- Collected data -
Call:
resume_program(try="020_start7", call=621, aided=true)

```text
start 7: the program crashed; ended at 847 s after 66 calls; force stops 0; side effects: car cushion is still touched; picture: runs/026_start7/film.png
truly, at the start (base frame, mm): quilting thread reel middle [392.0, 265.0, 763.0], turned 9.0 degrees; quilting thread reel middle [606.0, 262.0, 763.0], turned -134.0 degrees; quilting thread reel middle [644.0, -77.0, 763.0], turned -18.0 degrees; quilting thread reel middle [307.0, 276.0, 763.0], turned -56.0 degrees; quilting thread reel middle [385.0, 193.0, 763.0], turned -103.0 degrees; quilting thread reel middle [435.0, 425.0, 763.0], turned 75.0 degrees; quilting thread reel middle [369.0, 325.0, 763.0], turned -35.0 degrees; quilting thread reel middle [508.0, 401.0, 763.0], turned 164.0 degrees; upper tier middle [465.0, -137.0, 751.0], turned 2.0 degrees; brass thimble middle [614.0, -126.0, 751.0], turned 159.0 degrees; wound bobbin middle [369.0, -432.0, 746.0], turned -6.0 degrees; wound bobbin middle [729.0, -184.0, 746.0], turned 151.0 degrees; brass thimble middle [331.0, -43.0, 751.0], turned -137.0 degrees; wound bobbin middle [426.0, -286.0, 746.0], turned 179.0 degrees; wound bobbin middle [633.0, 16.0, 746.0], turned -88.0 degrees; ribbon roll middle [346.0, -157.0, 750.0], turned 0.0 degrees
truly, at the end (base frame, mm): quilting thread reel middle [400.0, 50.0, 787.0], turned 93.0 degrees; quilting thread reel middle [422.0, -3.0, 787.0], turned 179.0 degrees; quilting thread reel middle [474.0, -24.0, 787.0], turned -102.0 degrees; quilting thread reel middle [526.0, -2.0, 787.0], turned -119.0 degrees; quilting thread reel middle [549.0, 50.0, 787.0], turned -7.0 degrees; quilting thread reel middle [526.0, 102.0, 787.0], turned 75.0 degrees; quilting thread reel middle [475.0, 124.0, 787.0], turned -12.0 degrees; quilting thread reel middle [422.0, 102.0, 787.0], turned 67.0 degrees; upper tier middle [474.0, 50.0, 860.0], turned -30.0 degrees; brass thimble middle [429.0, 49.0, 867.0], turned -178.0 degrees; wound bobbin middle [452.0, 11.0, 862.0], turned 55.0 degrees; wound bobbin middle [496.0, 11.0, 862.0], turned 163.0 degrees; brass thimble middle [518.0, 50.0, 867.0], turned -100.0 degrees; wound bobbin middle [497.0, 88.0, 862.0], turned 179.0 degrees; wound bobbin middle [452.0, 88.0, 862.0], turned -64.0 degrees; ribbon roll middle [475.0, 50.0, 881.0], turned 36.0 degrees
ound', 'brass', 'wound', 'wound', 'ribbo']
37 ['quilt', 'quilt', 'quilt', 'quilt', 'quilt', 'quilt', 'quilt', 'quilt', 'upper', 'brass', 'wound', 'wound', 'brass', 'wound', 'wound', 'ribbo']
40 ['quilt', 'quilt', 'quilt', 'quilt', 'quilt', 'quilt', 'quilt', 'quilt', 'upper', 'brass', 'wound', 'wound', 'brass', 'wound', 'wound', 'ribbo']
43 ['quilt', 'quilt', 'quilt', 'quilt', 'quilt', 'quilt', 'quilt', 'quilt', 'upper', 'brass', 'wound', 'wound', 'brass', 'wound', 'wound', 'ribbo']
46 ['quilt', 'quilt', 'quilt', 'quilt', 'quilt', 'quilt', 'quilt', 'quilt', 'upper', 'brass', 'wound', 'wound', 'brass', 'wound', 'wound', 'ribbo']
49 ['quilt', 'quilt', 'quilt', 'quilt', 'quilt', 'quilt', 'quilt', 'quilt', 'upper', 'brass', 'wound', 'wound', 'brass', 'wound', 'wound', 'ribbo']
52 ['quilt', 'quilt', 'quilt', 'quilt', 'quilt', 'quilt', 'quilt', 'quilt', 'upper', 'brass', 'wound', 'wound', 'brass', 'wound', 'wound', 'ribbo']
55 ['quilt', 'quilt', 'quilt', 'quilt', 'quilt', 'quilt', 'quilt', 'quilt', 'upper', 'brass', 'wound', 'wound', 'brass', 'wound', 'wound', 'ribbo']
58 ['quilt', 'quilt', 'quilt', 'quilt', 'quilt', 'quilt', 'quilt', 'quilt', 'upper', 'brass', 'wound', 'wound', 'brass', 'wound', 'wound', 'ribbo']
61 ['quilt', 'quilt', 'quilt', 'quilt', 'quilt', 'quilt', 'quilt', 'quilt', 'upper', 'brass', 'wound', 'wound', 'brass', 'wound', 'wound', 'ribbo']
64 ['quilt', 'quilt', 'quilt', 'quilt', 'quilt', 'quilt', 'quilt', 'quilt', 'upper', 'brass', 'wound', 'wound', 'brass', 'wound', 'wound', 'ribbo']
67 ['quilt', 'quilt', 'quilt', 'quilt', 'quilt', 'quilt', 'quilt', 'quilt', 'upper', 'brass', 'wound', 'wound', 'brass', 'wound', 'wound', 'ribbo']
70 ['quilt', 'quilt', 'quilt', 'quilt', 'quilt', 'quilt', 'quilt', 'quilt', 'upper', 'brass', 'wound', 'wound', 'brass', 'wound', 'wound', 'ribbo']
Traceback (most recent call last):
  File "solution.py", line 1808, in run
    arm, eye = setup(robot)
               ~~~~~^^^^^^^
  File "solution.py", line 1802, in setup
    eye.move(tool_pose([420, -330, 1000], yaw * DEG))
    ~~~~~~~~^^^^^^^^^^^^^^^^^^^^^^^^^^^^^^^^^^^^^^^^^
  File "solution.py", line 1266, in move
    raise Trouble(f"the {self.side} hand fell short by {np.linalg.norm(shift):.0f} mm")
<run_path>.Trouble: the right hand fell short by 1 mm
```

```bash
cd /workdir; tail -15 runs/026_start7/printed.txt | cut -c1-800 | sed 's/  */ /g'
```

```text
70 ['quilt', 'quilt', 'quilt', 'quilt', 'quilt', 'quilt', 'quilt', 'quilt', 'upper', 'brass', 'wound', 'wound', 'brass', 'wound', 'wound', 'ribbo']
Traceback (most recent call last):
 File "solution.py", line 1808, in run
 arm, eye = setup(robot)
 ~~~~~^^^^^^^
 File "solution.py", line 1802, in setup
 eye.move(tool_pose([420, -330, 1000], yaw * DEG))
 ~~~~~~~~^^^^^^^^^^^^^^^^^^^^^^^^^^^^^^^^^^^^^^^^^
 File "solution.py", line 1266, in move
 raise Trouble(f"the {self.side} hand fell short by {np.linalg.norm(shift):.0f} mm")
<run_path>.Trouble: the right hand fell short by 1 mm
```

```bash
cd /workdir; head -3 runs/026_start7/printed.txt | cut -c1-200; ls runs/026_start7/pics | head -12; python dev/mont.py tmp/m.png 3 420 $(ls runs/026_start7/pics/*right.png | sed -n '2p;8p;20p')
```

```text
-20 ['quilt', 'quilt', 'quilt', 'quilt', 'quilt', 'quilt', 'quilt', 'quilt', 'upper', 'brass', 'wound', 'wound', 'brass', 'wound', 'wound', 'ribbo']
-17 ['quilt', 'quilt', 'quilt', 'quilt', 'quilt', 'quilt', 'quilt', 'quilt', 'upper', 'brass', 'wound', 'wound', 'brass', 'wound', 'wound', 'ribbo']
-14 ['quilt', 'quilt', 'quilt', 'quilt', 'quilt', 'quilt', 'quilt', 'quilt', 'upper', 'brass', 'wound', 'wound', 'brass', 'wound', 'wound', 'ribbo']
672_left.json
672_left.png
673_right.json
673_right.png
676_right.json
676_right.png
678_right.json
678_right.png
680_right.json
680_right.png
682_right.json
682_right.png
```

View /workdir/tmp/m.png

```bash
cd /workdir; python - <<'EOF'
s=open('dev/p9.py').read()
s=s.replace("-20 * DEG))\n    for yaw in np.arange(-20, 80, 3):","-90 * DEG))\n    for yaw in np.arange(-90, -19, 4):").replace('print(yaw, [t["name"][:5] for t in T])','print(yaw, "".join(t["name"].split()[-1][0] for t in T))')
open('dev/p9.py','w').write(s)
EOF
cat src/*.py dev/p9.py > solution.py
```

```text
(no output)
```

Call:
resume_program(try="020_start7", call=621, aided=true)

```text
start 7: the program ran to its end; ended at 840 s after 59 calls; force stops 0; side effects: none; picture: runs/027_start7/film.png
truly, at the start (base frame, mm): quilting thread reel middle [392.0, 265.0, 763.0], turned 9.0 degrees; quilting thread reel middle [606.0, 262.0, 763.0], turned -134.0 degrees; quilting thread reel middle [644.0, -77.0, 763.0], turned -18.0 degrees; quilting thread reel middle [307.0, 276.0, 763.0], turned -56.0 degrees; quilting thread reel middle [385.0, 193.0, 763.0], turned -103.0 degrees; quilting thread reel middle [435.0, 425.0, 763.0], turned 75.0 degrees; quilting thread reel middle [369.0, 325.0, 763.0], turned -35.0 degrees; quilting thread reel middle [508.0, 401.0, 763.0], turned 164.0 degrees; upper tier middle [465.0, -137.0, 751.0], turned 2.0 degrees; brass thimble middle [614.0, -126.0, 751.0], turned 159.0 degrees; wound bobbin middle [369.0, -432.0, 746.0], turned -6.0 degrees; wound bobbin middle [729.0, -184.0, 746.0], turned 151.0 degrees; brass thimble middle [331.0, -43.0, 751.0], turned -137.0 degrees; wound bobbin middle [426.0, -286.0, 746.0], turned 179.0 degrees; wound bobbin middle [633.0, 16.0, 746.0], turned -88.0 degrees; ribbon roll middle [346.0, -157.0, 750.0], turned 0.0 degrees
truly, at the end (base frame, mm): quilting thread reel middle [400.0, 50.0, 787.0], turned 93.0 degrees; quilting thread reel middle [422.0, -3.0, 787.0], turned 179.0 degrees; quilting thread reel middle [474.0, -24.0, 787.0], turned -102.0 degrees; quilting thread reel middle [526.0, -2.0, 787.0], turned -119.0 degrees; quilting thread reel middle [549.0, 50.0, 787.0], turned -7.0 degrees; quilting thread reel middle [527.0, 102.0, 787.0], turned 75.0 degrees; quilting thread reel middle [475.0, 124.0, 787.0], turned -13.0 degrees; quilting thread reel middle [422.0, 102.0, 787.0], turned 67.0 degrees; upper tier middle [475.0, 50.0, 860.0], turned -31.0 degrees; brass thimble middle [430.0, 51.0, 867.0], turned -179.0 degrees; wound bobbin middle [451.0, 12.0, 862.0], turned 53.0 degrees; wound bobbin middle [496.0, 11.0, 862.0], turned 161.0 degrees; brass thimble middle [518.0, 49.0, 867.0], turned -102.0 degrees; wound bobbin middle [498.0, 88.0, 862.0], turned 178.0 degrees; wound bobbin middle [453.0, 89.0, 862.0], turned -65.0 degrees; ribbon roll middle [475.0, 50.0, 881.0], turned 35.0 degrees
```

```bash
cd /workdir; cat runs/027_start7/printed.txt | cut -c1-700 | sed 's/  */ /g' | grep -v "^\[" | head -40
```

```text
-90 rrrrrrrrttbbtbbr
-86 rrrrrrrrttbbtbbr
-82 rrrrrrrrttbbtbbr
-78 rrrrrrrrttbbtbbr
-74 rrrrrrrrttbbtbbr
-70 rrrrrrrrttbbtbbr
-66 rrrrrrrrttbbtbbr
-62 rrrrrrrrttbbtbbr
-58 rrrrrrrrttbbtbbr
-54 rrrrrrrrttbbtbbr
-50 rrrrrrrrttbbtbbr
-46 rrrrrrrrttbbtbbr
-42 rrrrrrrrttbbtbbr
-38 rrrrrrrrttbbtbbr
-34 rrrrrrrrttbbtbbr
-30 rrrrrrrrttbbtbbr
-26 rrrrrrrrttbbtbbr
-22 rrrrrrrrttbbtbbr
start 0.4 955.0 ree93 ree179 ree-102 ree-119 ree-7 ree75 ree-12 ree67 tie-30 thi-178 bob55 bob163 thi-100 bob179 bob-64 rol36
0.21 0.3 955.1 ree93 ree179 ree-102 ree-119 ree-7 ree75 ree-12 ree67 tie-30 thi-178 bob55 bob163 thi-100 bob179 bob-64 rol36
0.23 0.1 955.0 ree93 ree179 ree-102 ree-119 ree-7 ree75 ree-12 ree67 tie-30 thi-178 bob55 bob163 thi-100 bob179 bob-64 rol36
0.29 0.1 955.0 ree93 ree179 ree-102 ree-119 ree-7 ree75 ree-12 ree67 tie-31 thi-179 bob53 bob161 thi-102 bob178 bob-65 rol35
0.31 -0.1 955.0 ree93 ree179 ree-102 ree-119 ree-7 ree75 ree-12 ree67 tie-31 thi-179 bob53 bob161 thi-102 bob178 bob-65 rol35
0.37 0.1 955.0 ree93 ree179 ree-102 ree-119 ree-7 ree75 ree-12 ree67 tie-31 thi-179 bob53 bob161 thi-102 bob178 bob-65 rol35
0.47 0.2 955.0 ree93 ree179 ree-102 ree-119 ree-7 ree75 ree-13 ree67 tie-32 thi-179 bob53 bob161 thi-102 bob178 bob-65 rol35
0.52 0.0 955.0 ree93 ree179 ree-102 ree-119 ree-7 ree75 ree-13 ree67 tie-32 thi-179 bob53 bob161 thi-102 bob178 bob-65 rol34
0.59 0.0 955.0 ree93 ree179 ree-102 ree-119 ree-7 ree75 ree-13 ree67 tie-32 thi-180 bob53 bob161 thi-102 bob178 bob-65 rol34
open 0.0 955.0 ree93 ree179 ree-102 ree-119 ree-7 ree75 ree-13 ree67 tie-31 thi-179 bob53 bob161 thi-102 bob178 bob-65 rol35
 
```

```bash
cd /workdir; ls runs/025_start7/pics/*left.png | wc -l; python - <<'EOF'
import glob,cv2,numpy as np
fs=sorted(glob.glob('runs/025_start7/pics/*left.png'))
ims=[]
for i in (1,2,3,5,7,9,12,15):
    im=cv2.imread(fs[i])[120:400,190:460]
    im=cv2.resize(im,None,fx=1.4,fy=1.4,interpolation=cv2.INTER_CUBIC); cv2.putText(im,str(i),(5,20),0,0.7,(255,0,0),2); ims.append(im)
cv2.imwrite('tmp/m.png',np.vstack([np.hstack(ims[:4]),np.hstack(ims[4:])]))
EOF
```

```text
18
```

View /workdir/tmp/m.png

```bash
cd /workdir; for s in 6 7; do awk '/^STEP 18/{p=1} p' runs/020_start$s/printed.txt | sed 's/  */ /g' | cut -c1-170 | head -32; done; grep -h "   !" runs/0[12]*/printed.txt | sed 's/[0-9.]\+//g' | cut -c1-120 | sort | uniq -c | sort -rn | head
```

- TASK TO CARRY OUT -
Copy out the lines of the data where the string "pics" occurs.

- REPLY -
cd /workdir; head -3 runs/026_start7/printed.txt | cut -c1-200; ls runs/026_start7/pics | head -12; python dev/mont.py tmp/m.png 3 420 $(ls runs/026_start7/pics/*right.png | sed -n '2p;8p;20p')
cd /workdir; ls runs/025_start7/pics/*left.png | wc -l; python - <<'EOF'
fs=sorted(glob.glob('runs/025_start7/pics/*left.png'))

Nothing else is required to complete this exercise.